You can’t avoid HIV in the sex industry. You have to think about it all the time. You have to worry about it all the time. We are all cautious, or say we are. I only really know what I do, the care I take when I’m working and playing. I go through condoms like water. I use them for friggin’ everything anal – but I’m not obsessive, double bagging or fretting over a little oral-genital contact. My threshold of concern hovers around what I see as the likelihood of infection, from all the things that I’ve read, the advice of my doctor; and I also have an unwillingness to live a life paranoid – I prefer to live it practical. Others have different lines drawn. I worry about the really young ones, those that believe that they don’t have to give it a concern, because it hasn’t touched them yet. They don’t know, and no one has died; and they make some foolish decisions. I’m dumbstruck when some of their ideas fall out of their mouths, the misguided illusions that appear sometimes when you’re both naked, and they just tell you to forget it. I’ve made it a point now to highlight how stupid they’re being.

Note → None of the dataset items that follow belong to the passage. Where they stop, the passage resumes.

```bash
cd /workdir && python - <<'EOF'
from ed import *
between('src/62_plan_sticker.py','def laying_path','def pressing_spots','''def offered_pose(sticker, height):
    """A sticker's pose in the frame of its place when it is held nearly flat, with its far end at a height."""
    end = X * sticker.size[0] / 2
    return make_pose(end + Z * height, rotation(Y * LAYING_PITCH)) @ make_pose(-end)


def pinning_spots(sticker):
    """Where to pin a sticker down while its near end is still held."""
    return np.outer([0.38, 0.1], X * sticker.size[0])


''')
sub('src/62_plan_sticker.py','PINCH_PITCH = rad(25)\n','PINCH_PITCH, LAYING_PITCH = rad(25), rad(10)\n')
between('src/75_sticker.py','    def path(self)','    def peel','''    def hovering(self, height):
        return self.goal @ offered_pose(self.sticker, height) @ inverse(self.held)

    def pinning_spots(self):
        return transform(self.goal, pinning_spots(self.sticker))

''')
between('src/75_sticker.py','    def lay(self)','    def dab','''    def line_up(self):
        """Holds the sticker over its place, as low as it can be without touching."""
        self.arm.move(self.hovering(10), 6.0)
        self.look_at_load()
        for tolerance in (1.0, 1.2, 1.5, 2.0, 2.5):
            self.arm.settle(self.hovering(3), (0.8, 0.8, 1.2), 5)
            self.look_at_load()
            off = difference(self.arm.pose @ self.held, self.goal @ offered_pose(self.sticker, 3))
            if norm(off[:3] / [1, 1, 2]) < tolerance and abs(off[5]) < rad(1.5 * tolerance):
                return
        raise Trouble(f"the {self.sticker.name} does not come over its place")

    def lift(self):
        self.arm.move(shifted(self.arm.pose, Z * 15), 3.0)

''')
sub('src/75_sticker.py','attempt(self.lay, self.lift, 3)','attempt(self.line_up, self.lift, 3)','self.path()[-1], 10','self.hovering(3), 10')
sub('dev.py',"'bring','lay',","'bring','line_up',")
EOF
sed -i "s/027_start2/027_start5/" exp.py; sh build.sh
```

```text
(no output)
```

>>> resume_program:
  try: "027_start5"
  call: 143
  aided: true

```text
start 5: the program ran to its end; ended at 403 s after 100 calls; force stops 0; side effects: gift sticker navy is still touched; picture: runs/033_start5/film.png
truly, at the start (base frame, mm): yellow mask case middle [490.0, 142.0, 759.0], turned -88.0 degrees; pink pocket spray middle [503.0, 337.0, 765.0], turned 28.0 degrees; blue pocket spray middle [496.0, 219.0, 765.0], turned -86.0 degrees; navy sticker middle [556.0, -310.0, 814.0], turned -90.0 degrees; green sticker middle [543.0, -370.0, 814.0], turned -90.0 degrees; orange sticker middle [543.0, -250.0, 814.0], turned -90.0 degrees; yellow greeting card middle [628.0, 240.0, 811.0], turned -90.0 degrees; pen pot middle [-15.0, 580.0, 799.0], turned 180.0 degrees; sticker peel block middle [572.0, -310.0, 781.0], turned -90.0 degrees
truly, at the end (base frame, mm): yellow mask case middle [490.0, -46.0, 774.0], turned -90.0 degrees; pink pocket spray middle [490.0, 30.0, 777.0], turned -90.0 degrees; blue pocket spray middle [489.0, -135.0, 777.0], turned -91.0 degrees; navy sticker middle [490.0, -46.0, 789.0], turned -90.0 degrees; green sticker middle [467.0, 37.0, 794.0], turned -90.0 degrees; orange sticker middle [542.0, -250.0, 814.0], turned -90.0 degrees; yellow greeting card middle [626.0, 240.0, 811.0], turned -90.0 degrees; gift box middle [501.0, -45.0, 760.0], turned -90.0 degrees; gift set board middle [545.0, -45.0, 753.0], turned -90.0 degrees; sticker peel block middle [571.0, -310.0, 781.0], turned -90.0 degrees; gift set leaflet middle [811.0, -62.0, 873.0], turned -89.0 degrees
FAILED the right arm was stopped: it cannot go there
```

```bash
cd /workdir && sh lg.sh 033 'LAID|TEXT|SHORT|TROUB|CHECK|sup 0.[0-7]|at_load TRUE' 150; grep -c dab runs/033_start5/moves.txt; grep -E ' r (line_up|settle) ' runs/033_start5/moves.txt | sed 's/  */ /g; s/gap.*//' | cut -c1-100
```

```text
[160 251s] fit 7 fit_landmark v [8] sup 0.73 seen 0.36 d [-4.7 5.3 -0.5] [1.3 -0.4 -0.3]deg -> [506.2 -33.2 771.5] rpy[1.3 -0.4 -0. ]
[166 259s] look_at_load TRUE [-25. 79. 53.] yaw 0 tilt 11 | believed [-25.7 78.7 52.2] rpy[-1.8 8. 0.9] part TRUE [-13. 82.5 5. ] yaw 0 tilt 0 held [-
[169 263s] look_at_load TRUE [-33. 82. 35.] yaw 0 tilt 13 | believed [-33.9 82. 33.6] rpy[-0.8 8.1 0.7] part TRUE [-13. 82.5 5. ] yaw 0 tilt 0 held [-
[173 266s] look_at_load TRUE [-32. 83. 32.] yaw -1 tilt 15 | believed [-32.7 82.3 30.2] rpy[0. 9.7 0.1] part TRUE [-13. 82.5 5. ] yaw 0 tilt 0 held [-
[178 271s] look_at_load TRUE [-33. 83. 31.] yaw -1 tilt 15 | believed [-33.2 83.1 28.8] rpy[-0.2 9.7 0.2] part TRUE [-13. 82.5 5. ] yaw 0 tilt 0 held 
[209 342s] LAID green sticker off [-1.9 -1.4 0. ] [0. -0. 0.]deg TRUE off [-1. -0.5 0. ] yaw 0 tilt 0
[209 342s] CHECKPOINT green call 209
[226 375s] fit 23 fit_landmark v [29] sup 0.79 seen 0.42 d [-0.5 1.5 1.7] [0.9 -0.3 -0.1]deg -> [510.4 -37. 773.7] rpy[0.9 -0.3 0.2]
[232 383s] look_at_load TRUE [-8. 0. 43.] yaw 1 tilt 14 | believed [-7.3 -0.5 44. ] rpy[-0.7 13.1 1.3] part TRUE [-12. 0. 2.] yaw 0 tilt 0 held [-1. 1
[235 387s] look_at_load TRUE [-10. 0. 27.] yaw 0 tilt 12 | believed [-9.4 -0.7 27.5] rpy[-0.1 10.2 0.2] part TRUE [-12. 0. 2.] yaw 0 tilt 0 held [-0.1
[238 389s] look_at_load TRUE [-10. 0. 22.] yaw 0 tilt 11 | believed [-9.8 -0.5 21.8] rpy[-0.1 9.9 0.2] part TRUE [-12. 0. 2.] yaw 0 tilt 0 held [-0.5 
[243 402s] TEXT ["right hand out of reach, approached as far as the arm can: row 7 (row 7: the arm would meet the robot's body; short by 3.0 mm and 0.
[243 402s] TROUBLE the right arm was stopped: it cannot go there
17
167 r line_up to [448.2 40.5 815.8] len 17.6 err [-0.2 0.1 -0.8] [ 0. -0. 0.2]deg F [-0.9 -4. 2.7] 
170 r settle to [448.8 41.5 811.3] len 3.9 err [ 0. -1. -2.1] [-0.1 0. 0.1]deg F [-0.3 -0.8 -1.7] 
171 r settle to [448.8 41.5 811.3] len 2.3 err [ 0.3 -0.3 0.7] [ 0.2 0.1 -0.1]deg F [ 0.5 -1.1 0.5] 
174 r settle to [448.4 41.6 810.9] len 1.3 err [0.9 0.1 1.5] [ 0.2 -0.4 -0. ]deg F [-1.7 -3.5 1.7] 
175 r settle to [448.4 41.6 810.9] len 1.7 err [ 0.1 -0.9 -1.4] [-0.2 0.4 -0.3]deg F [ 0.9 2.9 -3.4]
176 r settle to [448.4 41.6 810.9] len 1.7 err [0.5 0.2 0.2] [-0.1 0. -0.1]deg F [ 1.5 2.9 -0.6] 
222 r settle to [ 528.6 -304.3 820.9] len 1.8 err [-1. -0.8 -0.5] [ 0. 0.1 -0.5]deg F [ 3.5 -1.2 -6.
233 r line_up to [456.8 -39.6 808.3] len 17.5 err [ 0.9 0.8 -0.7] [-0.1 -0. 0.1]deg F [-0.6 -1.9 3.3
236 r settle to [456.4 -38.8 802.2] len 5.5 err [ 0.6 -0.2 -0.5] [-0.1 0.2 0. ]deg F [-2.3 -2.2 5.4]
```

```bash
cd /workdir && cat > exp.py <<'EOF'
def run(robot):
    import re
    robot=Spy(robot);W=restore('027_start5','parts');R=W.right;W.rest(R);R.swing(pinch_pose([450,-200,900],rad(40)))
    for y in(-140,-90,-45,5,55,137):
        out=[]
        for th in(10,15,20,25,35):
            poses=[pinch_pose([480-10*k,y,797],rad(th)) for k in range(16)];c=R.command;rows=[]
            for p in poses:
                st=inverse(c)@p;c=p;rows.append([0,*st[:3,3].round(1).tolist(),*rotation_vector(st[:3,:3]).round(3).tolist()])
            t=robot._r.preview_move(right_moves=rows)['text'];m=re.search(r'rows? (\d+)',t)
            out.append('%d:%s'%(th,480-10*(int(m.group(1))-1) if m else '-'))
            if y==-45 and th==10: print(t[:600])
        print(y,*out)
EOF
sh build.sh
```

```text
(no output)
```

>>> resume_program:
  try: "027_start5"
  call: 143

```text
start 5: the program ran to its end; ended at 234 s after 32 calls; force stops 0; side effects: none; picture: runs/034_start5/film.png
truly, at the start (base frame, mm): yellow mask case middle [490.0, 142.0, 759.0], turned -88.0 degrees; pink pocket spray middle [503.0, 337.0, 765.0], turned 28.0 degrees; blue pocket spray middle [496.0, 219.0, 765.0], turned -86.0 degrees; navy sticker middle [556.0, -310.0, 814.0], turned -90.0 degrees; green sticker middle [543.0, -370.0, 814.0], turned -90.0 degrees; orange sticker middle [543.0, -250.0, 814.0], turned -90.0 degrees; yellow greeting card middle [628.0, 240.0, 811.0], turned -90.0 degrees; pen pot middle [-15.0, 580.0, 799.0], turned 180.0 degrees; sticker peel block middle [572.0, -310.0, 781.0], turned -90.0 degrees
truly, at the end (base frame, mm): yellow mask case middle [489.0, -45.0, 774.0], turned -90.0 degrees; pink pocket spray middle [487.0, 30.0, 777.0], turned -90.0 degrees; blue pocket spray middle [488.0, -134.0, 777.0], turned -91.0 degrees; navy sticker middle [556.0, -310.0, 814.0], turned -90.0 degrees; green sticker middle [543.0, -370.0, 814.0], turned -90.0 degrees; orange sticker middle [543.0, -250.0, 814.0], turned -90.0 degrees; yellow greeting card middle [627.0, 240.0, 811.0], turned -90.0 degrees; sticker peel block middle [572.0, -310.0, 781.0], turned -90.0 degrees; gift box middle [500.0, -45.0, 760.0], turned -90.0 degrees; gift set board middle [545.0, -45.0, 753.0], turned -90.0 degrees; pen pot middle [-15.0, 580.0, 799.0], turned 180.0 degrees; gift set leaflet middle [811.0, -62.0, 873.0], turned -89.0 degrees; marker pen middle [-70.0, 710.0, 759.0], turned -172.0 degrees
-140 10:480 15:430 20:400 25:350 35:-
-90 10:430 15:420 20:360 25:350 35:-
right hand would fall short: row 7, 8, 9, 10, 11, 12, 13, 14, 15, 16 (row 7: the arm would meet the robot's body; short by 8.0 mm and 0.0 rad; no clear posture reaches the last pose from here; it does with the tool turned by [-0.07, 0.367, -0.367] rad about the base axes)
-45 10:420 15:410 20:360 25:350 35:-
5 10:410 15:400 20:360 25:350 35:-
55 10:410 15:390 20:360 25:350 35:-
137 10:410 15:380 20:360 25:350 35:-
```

“You’re going to encounter it, sooner than you’d like to.” And fervently hope that it won’t be you that gets unlucky, that you’ll play the odds, stack them in you favour, and get to walk away with just some stories and a few hickies, not unwanted visitors in the blood. We influence random chance with pragmatism.
Unless you believe in a vengeful God. I sometimes do when I’m sleepless, staring at the irrational labyrinths on the ceiling, and trying and trace a path out of the worst convolutions and dead ends. Those nights, I can’t help but picture Him with a handful of feathered atrocities, carelessly practicing His aim. Throwing darts at the human board.